Quando o recorte também inclui a condição social, o cenário fica ainda pior: entre os alunos negros de famílias com renda de até dois salários mínimos, o medo de desistência chegou a 50%.
Para entender o tamanho do problema, o gerente de Políticas Educacionais do Todos sugere que as secretarias de Educação tenham registros "consolidados, informativos de todos os alunos que atendem" com o objetivo de identificar quem são os estudantes em evasão e os que correm o risco.

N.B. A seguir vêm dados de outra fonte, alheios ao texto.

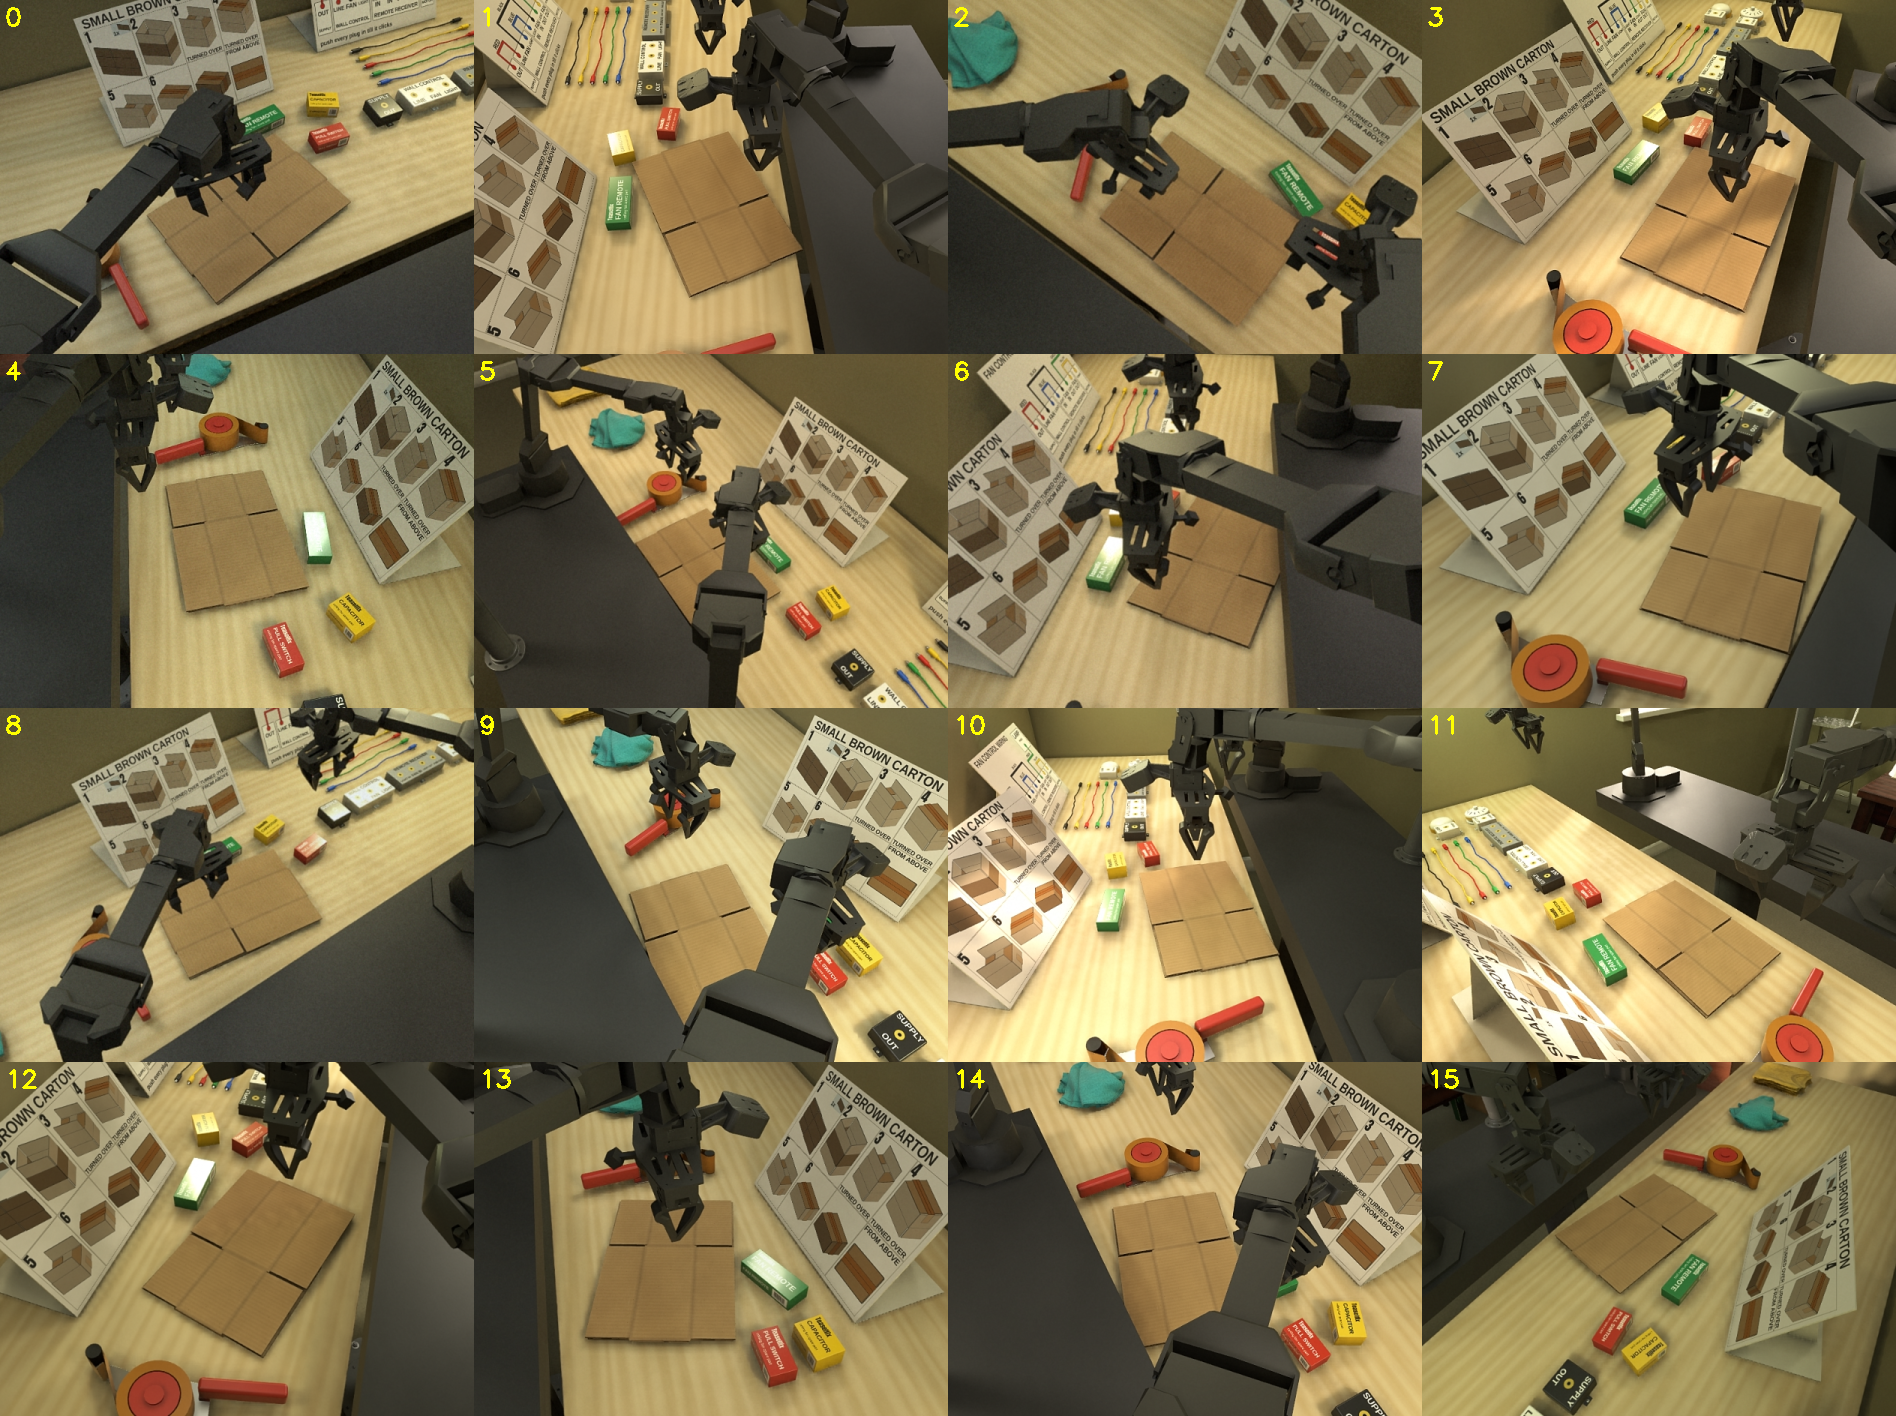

Corrêa afirma também que as redes devem trabalhar com os problemas que levam os alunos a abandonarem os estudos. "São problemas educacionais, de alunos que não enxergam sentido em continuar já que estão atrasados na aprendizagem, mas há problemas sociais", explica.
Uma "estratégia intersetorial" é o ideal para mitigar os efeitos da pandemia. "Educação precisa trabalhar com assistência social e a Saúde, por exemplo", sugere.
Estudo feito pelo centro de pesquisas educacionais Iede (Interdisciplinaridade e Evidências no Debate Educacional) e pelo Comitê de Educação do IRB (Instituto Rui Barbosa), em parceria com tribunais de contas, mostrou que o risco de evasão escolar atinge até um terço de alunos do 9º ano no Norte e Nordeste.
Nessas mesmas regiões, o risco de evasão pode afetar quase 25% para estudantes do ensino médio.
Quem não abandonou está com aprendizagem atrasada
O levantamento também revela um aumento no número de alunos de 6 a 14 anos que frequentam a pré-escola —a etapa se destina a crianças de 4 e 5 anos. Eram cerca de 396,8 mil em 2019 e passaram a cerca de 702,7 mil em 2021. Em termos percentuais, os números representam uma alta de 1,5% para 2,8% do total da faixa etária de 6 a 14 anos.
De acordo com o Todos, são os maiores valores absolutos e relativos da série histórica, que começou em 2012.
Em relação ao Ensino Médio, o número de jovens de 15 a 17 anos que estão em outras etapas, como ensino fundamental ou EJA (Educação de Jovens e Adultos), aumentou de 1,6 milhão no ano passado para 1,9 milhão para 2021.
"Não é só estar na escola, mas estar no ano escolar em que se é esperado. Precisamos olhar para a trajetória desses estudantes", afirma Corrêa.